Two and a half centuries ago an ugly rumor swept Britain. It damned the royal son just born to Queen Mary and arrogant, Roman Catholic King James II as a changeling, slipped into the royal childbed in a warming pan. The rumor was later proved false, but for a while it served to bolster the claim of James’s Protestant daughter Mary to a throne which she and her husband William of Orange soon conquered anyway. Spirited off to France, the traduced infant became “the Old Pretender.”
Ever since then, the reigning family of Britain has been careful to have a government official present in the royal bedchamber to witness the births of royal heirs.
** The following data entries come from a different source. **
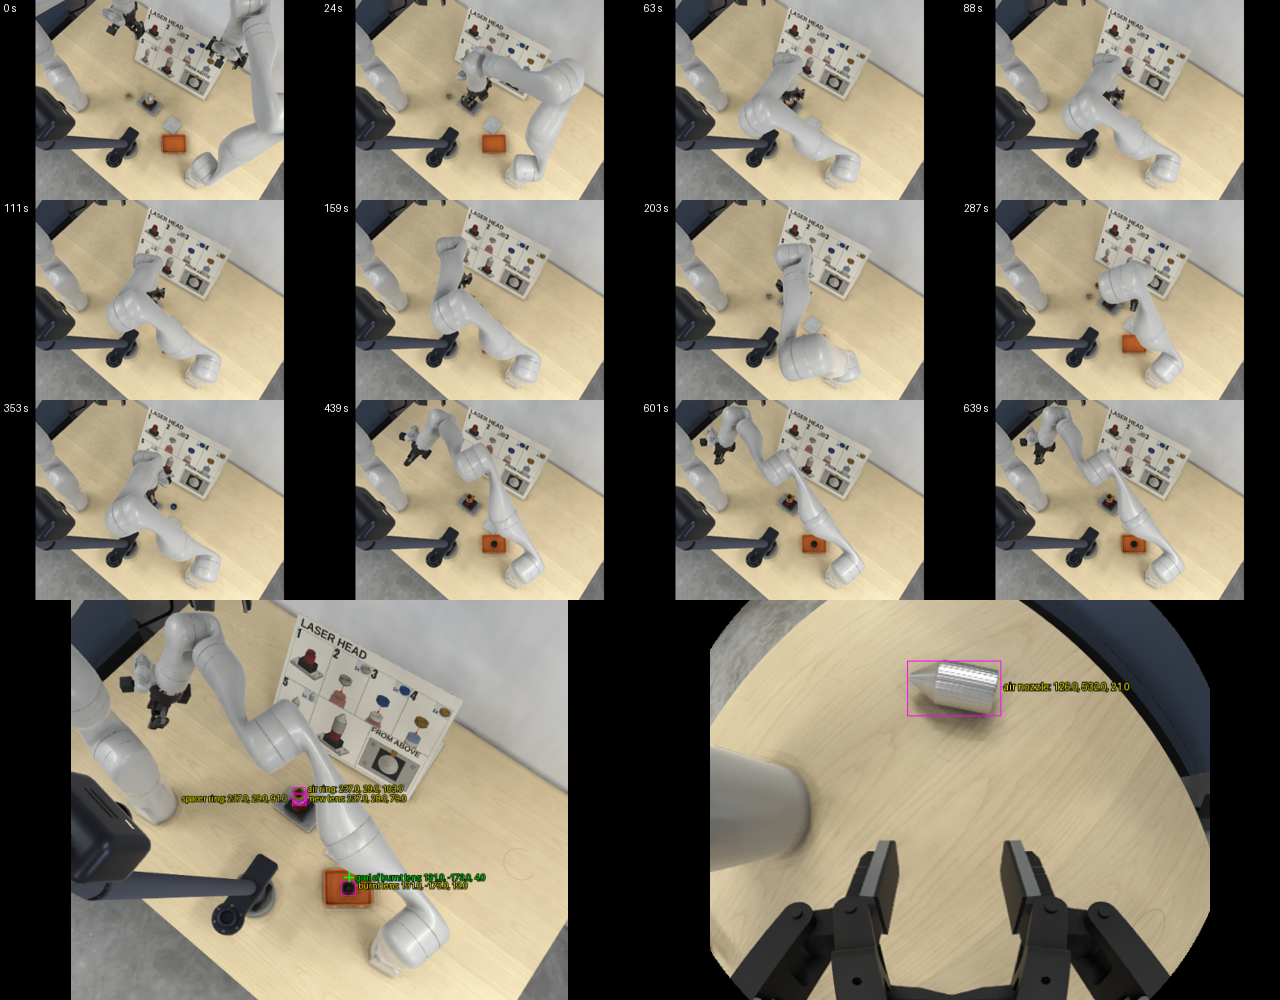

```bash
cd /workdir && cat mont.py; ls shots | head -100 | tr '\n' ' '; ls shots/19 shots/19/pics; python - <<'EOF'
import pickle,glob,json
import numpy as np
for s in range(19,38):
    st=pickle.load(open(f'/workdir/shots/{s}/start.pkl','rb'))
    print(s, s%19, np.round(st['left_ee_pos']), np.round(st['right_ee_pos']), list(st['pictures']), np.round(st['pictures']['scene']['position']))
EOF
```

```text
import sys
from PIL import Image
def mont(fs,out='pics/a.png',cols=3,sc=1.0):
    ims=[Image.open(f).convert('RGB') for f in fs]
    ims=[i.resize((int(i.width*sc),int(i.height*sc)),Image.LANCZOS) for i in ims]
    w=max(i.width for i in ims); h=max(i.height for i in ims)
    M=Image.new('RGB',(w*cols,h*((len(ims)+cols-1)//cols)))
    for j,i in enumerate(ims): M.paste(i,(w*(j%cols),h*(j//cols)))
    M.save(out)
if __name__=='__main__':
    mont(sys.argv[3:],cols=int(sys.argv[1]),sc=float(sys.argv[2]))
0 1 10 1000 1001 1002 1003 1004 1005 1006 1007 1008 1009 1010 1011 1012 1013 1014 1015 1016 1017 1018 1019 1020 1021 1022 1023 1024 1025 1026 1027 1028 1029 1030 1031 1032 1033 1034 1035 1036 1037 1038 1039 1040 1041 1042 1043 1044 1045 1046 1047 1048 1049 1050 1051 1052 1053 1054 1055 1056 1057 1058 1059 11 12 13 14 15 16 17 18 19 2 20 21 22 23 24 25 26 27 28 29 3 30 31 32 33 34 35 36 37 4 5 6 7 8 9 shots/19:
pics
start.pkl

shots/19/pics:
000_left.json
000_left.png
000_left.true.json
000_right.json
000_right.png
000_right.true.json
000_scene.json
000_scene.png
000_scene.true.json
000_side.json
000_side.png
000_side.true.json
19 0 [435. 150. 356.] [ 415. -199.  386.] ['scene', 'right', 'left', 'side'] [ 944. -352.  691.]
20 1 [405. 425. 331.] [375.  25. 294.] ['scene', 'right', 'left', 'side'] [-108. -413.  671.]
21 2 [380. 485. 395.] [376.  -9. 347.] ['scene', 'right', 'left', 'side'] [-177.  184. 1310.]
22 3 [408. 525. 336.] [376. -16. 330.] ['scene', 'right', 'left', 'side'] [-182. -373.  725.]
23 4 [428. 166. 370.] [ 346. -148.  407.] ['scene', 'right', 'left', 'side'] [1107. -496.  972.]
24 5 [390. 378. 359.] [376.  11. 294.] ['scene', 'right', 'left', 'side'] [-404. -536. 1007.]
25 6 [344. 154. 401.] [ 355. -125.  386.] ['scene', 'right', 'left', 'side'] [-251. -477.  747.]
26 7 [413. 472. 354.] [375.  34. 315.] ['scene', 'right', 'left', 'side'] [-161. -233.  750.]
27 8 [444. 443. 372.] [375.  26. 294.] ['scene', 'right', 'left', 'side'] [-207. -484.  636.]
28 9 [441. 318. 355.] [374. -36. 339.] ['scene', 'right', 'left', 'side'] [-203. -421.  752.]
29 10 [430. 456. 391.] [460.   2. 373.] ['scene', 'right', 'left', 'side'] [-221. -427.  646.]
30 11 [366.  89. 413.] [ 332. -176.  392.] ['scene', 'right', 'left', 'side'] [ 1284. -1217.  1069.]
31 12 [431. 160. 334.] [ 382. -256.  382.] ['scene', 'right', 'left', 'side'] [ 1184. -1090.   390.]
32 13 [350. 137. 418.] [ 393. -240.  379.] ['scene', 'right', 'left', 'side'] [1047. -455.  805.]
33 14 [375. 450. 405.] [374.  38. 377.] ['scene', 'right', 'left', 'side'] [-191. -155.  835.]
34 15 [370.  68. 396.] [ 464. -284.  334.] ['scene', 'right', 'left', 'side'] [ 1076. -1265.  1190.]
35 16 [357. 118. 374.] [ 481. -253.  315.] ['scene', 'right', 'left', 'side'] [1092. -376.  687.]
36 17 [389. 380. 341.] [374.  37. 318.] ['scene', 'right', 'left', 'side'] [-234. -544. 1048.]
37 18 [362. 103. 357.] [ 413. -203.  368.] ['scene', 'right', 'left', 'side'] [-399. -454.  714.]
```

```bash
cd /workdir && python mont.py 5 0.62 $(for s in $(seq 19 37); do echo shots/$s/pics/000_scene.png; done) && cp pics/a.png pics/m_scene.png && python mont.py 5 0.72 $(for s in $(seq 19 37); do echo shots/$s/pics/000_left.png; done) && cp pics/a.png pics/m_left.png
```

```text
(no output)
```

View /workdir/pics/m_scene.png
During Victoria’s confinements Prince Albert succeeded in banishing the government man into an antechamber, but the official (usually His Majesty’s Secretary of State for Home Affairs) was always called in to view the newcomer at its first gasp.
Last week, as the birth of Princess Elizabeth’s baby drew near, the old custom was smacked down before it even had a chance to raise its head. “The attendance of a minister of the crown at a birth in the royal family,” said Buckingham Palace in a succinct announcement, “is not a statutory requirement … It is merely the survival of an archaic custom, and the King feels it is unnecessary to continue [the] practice.”
Home Secretary Chuter Ede was making plans to stay at home and get the news by telephone.